Scorpions, Anxiety, and Coffee Mugs

But It's Alright If

I don't remember what happened before now, but I am currently in the hospital.
I seriously no clue of how I got here. Wasn't I at home? Didn't dad...
Oh. My dad. That's what...what exactly did he do?

As I racked my brain for an explaination, I heard the door open. I turned to see if my father returned, but a nurse came in and checked my machines. I opened my mouth to speak, but nothing came out but a raspy groan. Jesus! It felt like my whole jaw was on fire!
The nurse quickly turned away and produced a very large needle.
Oh my fuck. Gerard would've spontaniously combusted.
I tightly shut my eyes as the metal pierced my back. Holy shit! What was that?!
"That better?"
Ha. Think I'm going to try to talk again?
I shook my head yes, even though I didn't feel any different. Y'know, besides the literal pain in my ass.
She smiled and left.
Well, damn. I guess that didn't go as planned. Maybe if I mentally retraced my footsteps...

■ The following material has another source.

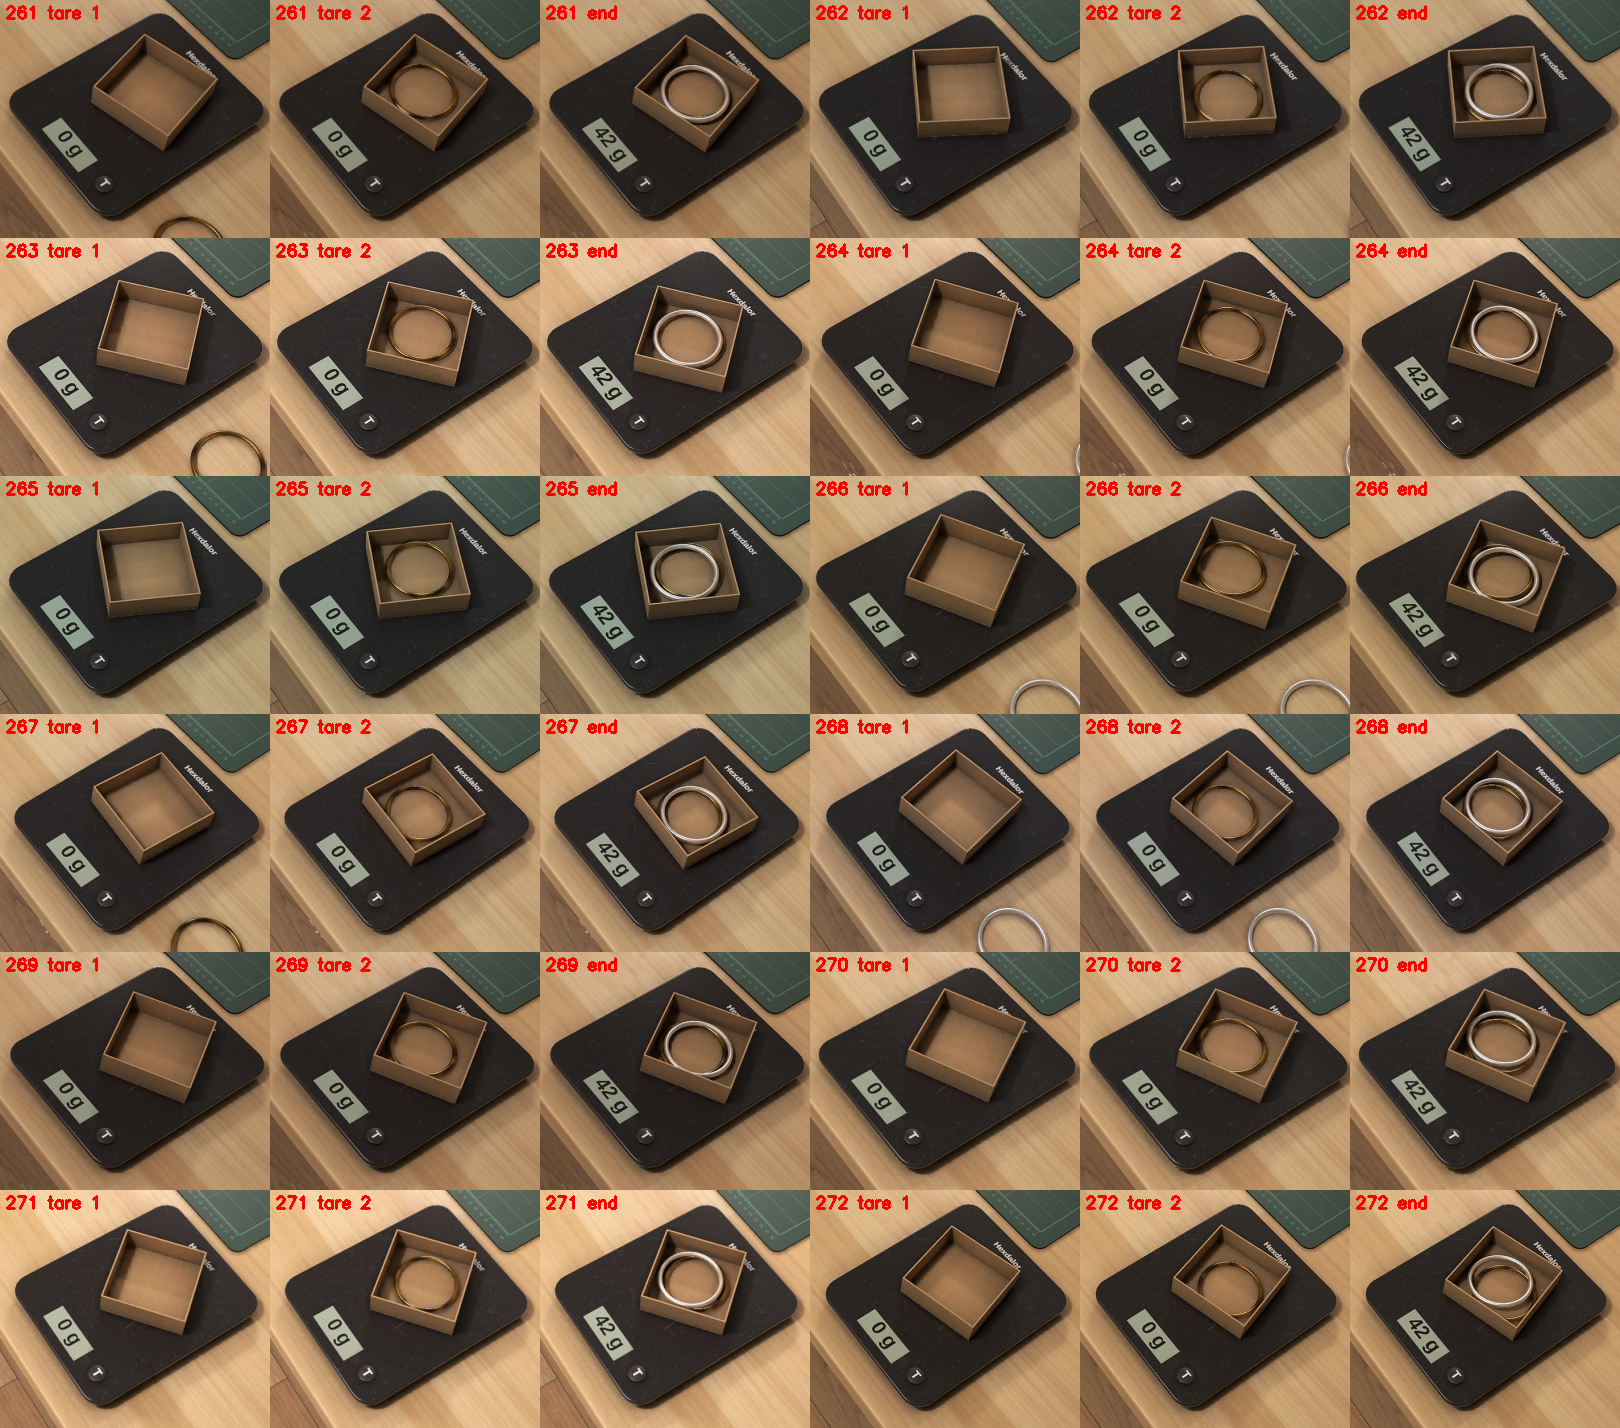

Okay, so I was at school, the bell rang to go home, and I met up with Gerard and Mikey. They wanted to go to that teen club that was only open on the weekends, and I said I would ask. Of course, I wouldn't though, my parents would explode.
Alright, anyway, I walked home, alone as usual, and went into my room to get ready for the night. Eyeliner, old cut-up Misfits shirt, and my favorite pair of jeans. I'd have to wear the same shoes, because honestly, it was the only pair I have. Then, I went into the bathroom, took a very quick shower, and got dressed. And since it was only four, I watched cartoons for a bit.
Then, I went back to the bathroom, after turning off the television, not wanting to anger my father if he came home first. He was violent when he was angry.
And he scared the living shit out of me when he was being violent.

I think my father came home right after I finished my hair, and I was currently putting on a thick layer of red onto my lids. He would fucking ring my neck if he saw me like that.
Or did he? Is that why I'm in here?
No, more happened...I...I fell, didn't I?
Yeah, I tripped in my room. Then he called me into the living room, and it went downhill from there.
Did he break my jaw? It felt as if it wasn't even there.
Oh no, he's gonna be pissed. Too many people will ask him too many questions. And you know who he'll take his anger out on? Me.
Wait.
What if...what if I'm not there? What if he hits mom?! She is so timid and fragile...he'd break her in two!
Holy mother of God. He better leave her the fuck alone. I will go insane if he lays a hand on her.